麦わらと夜兎 作:人参腎
07 追憶と双子岬の出会い
夢を見ている。
真っ白な肌寒い場所で、目付きの悪い子供が崩れかけの家屋の下で座っている光景。
朱色の髪と碧眼が特徴的な子供は、何をするでもなくただただ空を見上げている。
その瞳が映すのは陽の差さない曇天の空としんしんと降り積もる雪。
退屈そうに空を見続ける子供の姿が何故だか懐かしく感じた。
『ウォロロロロ』
声が聞こえた。
体の芯から震え上がらせるような、雪で冷たくなった体に熱を灯すような力強い声だった。
子供が声の主に視線を向ける。
その姿は黒く塗りつぶされており、男なのか女なのか、そもそも人であるかの判別すら出来ない。

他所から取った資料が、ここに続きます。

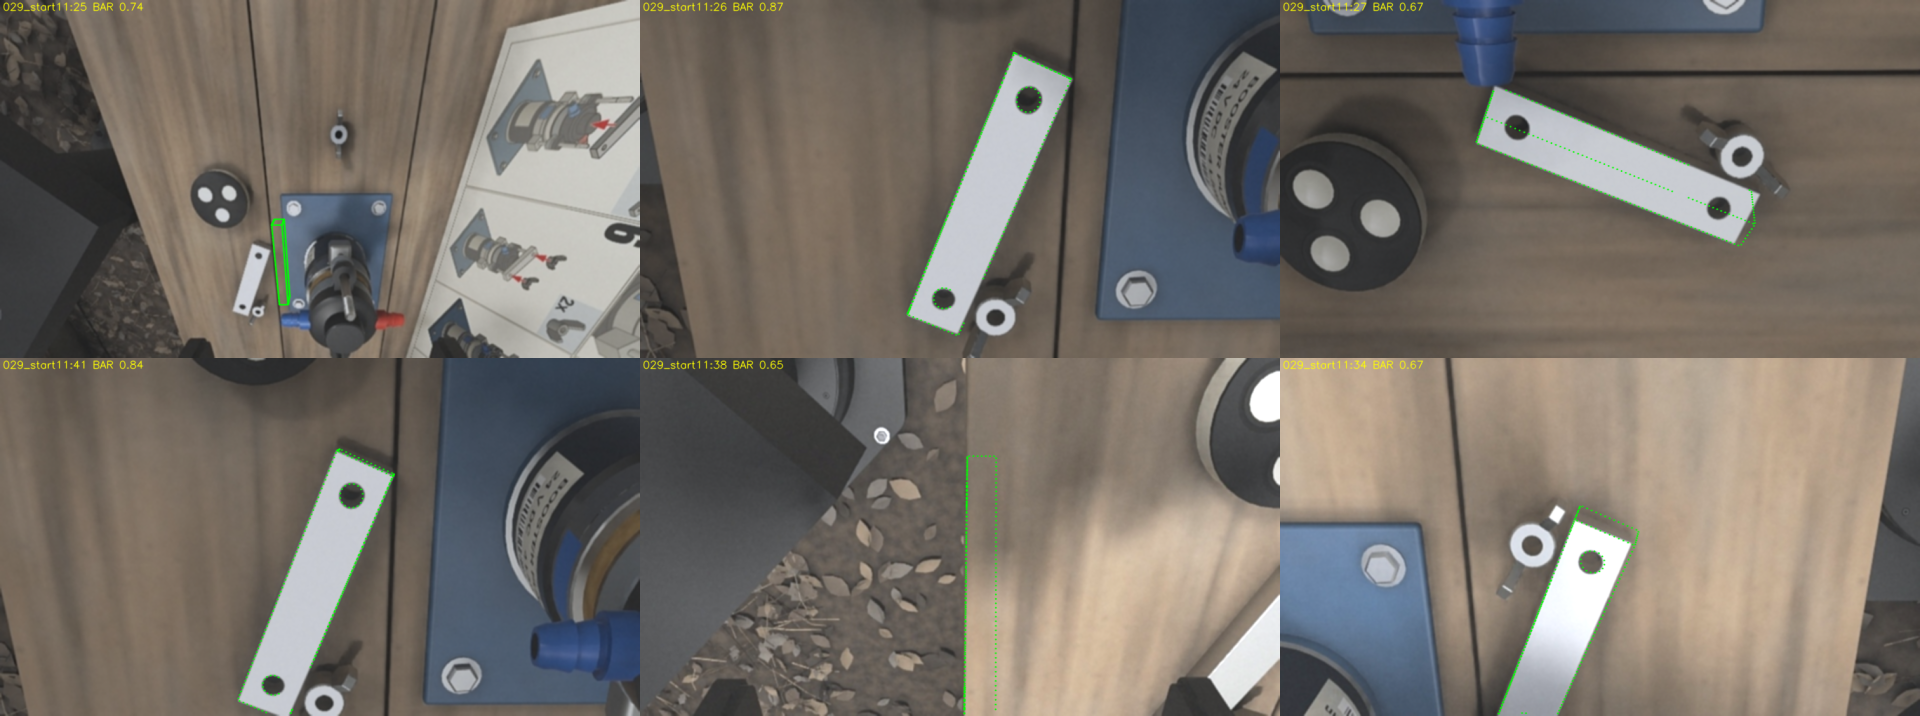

『骨のある侍でも生き残ってるのかと思って出向いてみれば……まさかこんなガキとはな』
子供を優に超える何かが振り下ろされる。
当たればただでは済まないだろう一撃を前に、しかし子供は動かない。
まるで当てる気がないと分かっていると言わんばかりに微動だにせず、そしてそれを証明するかのようにその一撃は子供の真横の床に叩きつけられた。
しかしただでさえ崩れかけだった家屋は耐え切れずに倒壊し、その下にいた子供を飲み込まんと迫る。
静かに、子供が傍に立てかけていた番傘を手に立ち上がる。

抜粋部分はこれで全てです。